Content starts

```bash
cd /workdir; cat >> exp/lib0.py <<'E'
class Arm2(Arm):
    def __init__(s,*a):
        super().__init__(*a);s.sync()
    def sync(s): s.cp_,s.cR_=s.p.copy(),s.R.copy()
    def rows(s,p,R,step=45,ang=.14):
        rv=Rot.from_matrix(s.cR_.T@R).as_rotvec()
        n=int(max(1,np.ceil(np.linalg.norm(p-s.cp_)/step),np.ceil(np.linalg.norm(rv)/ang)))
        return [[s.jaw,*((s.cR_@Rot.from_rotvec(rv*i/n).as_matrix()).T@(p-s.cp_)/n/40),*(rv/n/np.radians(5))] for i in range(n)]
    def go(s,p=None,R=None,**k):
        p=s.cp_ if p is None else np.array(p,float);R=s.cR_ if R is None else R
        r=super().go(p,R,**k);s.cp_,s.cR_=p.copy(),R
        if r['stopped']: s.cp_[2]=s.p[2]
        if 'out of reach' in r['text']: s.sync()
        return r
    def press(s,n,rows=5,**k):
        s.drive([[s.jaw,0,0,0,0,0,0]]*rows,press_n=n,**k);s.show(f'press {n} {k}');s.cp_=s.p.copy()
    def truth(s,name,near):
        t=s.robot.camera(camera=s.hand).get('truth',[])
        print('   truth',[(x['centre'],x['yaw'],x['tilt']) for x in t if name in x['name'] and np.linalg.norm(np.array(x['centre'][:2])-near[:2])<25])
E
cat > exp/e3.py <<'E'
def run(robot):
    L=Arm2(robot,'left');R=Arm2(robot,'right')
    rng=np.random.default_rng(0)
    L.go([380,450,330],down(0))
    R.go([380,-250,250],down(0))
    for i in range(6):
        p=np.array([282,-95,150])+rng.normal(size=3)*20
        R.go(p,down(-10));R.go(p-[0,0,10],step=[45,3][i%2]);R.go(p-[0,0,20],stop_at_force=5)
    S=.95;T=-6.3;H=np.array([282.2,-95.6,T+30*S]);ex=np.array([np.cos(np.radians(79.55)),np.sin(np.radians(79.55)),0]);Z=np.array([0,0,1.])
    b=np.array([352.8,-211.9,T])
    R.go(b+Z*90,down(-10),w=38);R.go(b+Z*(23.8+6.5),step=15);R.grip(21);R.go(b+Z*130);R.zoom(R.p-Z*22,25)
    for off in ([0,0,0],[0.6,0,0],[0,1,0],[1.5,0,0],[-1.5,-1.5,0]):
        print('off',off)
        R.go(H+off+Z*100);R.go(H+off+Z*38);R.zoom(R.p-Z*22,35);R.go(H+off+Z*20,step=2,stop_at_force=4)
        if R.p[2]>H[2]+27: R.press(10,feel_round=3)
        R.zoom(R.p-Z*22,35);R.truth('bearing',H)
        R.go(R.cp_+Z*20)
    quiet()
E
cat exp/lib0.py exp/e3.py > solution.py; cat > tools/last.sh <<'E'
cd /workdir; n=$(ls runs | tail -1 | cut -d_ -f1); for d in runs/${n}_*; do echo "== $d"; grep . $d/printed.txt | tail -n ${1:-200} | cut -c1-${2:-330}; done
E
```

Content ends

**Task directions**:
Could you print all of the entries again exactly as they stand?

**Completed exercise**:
```bash
cd /workdir; cat >> exp/lib0.py <<'E'
class Arm2(Arm):
    def __init__(s,*a):
        super().__init__(*a);s.sync()
    def sync(s): s.cp_,s.cR_=s.p.copy(),s.R.copy()
    def rows(s,p,R,step=45,ang=.14):
        rv=Rot.from_matrix(s.cR_.T@R).as_rotvec()
        n=int(max(1,np.ceil(np.linalg.norm(p-s.cp_)/step),np.ceil(np.linalg.norm(rv)/ang)))
        return [[s.jaw,*((s.cR_@Rot.from_rotvec(rv*i/n).as_matrix()).T@(p-s.cp_)/n/40),*(rv/n/np.radians(5))] for i in range(n)]
    def go(s,p=None,R=None,**k):
        p=s.cp_ if p is None else np.array(p,float);R=s.cR_ if R is None else R
        r=super().go(p,R,**k);s.cp_,s.cR_=p.copy(),R
        if r['stopped']: s.cp_[2]=s.p[2]
        if 'out of reach' in r['text']: s.sync()
        return r
    def press(s,n,rows=5,**k):
        s.drive([[s.jaw,0,0,0,0,0,0]]*rows,press_n=n,**k);s.show(f'press {n} {k}');s.cp_=s.p.copy()
    def truth(s,name,near):
        t=s.robot.camera(camera=s.hand).get('truth',[])
        print('   truth',[(x['centre'],x['yaw'],x['tilt']) for x in t if name in x['name'] and np.linalg.norm(np.array(x['centre'][:2])-near[:2])<25])
E
cat > exp/e3.py <<'E'
def run(robot):
    L=Arm2(robot,'left');R=Arm2(robot,'right')
    rng=np.random.default_rng(0)
    L.go([380,450,330],down(0))
    R.go([380,-250,250],down(0))
    for i in range(6):
        p=np.array([282,-95,150])+rng.normal(size=3)*20
        R.go(p,down(-10));R.go(p-[0,0,10],step=[45,3][i%2]);R.go(p-[0,0,20],stop_at_force=5)
    S=.95;T=-6.3;H=np.array([282.2,-95.6,T+30*S]);ex=np.array([np.cos(np.radians(79.55)),np.sin(np.radians(79.55)),0]);Z=np.array([0,0,1.])
    b=np.array([352.8,-211.9,T])
    R.go(b+Z*90,down(-10),w=38);R.go(b+Z*(23.8+6.5),step=15);R.grip(21);R.go(b+Z*130);R.zoom(R.p-Z*22,25)
    for off in ([0,0,0],[0.6,0,0],[0,1,0],[1.5,0,0],[-1.5,-1.5,0]):
        print('off',off)
        R.go(H+off+Z*100);R.go(H+off+Z*38);R.zoom(R.p-Z*22,35);R.go(H+off+Z*20,step=2,stop_at_force=4)
        if R.p[2]>H[2]+27: R.press(10,feel_round=3)
        R.zoom(R.p-Z*22,35);R.truth('bearing',H)
        R.go(R.cp_+Z*20)
    quiet()
E
cat exp/lib0.py exp/e3.py > solution.py; cat > tools/last.sh <<'E'
cd /workdir; n=$(ls runs | tail -1 | cut -d_ -f1); for d in runs/${n}_*; do echo "== $d"; grep . $d/printed.txt | tail -n ${1:-200} | cut -c1-${2:-330}; done
E
```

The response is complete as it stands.